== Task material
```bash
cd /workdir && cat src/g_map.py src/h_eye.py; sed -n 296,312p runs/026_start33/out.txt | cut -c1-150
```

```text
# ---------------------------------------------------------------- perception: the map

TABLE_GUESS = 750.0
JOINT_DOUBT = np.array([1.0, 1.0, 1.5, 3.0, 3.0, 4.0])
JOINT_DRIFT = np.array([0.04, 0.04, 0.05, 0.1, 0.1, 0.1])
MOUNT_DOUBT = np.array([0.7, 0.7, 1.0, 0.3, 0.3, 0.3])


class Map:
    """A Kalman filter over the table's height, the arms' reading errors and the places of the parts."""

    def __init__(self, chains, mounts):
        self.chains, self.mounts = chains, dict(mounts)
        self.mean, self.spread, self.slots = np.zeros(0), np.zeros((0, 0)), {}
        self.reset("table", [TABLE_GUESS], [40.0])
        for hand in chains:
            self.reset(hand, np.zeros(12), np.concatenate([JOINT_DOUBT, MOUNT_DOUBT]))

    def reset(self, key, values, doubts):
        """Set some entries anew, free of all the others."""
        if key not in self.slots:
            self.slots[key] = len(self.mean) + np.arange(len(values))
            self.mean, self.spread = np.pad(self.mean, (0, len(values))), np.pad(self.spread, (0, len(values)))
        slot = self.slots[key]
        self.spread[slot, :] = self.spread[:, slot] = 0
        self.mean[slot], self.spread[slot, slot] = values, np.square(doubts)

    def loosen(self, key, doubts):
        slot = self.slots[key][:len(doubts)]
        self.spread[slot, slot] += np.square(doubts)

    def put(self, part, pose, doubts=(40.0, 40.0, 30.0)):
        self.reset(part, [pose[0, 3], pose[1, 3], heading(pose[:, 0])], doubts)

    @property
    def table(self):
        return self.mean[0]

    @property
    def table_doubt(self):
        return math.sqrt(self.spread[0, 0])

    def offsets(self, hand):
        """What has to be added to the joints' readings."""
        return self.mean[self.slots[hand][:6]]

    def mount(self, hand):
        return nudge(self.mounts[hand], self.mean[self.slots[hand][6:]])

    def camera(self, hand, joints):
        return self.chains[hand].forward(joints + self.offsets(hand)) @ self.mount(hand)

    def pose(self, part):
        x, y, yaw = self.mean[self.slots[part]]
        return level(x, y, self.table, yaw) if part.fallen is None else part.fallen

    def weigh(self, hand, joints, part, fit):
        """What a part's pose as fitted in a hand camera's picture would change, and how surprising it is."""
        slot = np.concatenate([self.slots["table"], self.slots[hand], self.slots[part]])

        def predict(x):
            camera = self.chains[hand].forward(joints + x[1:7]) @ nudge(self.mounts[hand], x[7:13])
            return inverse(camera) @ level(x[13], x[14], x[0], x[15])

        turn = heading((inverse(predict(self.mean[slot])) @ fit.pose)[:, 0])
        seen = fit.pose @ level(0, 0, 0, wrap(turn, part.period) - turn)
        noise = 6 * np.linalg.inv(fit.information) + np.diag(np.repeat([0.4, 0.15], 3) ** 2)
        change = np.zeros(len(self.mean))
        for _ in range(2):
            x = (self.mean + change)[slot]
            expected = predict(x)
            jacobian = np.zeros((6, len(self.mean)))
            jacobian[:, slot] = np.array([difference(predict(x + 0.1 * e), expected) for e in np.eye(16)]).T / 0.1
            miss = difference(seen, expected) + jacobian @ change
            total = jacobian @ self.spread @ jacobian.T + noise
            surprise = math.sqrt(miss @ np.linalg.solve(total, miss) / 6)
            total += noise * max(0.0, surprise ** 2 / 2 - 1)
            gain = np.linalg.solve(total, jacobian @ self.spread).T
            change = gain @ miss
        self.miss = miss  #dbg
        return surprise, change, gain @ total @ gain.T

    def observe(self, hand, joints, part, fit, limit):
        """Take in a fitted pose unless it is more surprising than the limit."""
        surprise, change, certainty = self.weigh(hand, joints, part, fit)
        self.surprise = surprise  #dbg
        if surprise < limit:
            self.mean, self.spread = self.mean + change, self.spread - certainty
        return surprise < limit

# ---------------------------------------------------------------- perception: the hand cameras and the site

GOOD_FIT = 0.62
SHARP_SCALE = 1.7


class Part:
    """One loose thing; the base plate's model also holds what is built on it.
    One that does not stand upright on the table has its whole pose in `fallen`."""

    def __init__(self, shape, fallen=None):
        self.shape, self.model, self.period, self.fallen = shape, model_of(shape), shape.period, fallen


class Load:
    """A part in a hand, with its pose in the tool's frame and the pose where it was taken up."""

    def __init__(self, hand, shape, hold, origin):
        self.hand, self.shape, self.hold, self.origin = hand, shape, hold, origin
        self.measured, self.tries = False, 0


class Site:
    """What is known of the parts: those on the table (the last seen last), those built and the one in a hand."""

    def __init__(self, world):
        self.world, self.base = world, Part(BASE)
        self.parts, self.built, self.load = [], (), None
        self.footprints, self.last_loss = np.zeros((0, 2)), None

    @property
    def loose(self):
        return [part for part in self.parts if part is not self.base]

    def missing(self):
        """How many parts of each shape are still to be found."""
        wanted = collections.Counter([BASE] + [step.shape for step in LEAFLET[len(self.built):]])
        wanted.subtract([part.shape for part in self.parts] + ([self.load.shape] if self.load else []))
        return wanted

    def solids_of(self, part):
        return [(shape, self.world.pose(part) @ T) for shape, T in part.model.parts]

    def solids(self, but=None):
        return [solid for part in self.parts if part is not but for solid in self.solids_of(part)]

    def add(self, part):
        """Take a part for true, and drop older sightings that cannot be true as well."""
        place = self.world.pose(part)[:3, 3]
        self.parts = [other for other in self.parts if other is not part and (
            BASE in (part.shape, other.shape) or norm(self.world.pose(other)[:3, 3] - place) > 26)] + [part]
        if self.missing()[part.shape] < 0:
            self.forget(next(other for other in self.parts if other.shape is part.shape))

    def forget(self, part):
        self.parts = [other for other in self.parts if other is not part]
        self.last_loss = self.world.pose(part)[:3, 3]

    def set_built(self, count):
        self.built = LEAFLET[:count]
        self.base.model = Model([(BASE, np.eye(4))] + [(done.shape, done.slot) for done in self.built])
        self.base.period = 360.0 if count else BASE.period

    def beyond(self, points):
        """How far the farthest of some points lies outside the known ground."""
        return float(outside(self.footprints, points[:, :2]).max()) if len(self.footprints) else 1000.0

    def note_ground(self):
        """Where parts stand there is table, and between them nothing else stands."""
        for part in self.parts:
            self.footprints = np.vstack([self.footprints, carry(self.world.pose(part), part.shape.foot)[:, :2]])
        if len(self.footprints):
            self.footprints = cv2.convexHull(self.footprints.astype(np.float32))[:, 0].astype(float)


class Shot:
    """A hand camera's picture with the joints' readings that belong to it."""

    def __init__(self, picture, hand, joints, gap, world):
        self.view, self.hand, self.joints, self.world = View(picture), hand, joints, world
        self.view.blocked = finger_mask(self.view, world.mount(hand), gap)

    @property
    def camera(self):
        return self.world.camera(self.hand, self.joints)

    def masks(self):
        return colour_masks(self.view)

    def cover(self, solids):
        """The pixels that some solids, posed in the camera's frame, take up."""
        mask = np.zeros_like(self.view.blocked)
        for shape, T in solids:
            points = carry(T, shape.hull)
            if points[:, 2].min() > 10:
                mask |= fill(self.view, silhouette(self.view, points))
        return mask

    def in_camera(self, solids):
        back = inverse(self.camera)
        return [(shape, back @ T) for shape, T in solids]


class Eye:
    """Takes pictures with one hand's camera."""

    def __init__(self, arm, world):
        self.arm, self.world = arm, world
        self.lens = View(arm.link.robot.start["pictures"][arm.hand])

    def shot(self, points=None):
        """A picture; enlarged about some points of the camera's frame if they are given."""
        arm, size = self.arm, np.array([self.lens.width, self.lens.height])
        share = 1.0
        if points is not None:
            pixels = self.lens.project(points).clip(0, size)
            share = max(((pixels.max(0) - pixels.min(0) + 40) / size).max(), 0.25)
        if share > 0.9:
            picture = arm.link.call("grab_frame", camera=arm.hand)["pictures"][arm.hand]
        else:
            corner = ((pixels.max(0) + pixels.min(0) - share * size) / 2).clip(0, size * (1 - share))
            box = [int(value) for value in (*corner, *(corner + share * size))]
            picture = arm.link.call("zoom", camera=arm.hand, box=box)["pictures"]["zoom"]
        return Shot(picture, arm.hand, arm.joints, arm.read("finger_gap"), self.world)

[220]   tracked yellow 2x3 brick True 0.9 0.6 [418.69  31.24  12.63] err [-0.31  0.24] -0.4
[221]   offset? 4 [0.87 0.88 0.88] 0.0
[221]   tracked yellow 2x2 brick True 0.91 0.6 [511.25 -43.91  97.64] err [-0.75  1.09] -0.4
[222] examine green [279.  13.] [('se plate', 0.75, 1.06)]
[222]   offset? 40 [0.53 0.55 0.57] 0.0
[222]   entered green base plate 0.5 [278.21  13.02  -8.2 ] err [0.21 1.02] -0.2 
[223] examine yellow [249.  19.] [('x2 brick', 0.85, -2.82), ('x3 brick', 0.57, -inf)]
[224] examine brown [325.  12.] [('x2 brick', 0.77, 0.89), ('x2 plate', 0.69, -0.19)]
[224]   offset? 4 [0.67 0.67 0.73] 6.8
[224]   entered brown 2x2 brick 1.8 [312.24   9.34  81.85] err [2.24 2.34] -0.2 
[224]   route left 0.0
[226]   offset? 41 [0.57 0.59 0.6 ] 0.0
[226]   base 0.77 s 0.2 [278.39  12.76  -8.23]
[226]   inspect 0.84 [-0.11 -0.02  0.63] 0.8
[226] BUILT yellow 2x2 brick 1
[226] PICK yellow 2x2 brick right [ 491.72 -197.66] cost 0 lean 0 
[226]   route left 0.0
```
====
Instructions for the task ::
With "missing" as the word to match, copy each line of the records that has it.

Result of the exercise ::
    def missing(self):
        if self.missing()[part.shape] < 0:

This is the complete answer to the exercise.